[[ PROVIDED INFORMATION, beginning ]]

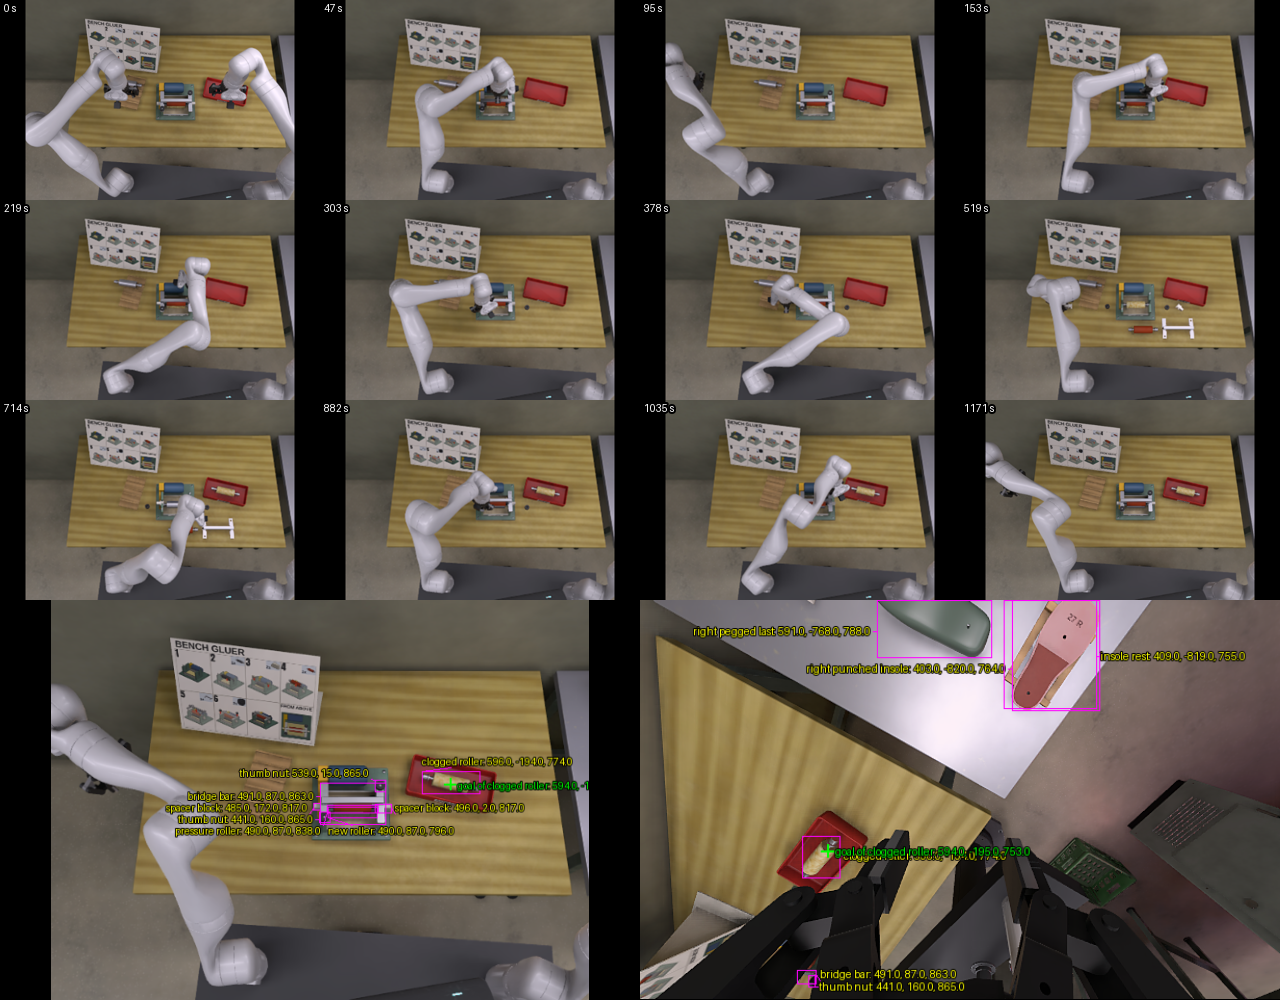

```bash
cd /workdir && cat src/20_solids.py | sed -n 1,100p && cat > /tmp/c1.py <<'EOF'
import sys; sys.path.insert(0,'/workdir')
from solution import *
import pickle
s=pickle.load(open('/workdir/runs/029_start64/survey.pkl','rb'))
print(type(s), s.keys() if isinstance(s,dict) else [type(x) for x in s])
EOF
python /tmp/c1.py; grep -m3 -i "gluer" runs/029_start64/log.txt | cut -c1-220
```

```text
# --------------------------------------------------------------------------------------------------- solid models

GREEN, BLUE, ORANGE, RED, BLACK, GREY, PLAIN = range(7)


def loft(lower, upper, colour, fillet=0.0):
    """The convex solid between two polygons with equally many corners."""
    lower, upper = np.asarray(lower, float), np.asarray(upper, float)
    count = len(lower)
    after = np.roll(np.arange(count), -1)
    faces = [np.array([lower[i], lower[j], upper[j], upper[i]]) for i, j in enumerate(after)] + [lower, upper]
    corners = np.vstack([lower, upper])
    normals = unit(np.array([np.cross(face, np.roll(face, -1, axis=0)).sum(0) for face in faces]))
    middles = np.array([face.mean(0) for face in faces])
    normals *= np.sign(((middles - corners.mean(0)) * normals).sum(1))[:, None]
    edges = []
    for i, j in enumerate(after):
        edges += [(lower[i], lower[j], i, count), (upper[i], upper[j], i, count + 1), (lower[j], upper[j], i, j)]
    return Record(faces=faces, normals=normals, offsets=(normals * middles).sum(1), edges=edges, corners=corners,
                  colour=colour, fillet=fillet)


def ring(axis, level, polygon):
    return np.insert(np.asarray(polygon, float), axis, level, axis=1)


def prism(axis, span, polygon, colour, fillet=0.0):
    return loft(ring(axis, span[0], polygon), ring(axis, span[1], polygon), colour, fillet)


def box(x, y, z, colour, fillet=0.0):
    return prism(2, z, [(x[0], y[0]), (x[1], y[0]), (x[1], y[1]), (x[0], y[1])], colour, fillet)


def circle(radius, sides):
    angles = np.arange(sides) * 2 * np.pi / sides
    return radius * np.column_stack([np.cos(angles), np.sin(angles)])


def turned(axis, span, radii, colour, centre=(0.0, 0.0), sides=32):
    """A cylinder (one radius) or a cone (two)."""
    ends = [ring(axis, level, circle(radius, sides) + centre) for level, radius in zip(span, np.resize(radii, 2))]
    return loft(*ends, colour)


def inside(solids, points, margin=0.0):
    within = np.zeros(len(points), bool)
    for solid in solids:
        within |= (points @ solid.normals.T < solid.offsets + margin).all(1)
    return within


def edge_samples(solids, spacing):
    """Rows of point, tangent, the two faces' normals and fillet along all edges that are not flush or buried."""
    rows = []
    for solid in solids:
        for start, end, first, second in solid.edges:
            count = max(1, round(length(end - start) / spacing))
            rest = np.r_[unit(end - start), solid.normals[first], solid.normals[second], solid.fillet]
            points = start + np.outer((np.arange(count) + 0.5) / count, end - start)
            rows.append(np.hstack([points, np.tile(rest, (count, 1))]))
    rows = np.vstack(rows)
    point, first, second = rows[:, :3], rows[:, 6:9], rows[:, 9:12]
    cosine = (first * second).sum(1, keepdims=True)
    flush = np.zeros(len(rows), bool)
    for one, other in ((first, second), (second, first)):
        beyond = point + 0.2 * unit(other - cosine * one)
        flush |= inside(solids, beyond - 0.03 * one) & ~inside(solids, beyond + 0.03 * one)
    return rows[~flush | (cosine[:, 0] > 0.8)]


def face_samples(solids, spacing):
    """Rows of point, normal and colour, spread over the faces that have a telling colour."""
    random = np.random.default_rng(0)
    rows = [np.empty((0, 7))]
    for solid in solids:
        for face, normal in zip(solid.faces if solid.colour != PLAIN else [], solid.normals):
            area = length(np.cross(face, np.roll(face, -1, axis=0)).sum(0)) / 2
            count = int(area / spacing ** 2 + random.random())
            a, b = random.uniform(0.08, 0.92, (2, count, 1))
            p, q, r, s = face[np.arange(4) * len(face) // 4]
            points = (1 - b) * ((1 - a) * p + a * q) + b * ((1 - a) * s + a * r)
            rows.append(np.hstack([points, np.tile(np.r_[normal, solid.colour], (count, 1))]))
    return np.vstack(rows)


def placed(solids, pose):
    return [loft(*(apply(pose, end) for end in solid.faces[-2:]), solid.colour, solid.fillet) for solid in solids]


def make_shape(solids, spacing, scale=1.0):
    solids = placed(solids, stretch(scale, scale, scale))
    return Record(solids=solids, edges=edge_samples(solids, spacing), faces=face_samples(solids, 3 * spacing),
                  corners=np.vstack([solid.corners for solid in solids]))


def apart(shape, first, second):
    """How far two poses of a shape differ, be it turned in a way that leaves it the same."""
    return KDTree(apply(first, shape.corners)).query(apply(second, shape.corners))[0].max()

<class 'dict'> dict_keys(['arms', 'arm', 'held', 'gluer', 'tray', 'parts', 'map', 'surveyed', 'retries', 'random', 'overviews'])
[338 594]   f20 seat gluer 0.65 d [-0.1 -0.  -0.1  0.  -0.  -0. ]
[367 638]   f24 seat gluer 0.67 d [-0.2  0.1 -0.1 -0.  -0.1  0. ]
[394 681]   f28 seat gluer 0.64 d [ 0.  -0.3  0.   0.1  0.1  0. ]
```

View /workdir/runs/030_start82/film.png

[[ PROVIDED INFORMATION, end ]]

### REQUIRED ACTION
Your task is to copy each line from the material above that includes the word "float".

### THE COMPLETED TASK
    lower, upper = np.asarray(lower, float), np.asarray(upper, float)
    return np.insert(np.asarray(polygon, float), axis, level, axis=1)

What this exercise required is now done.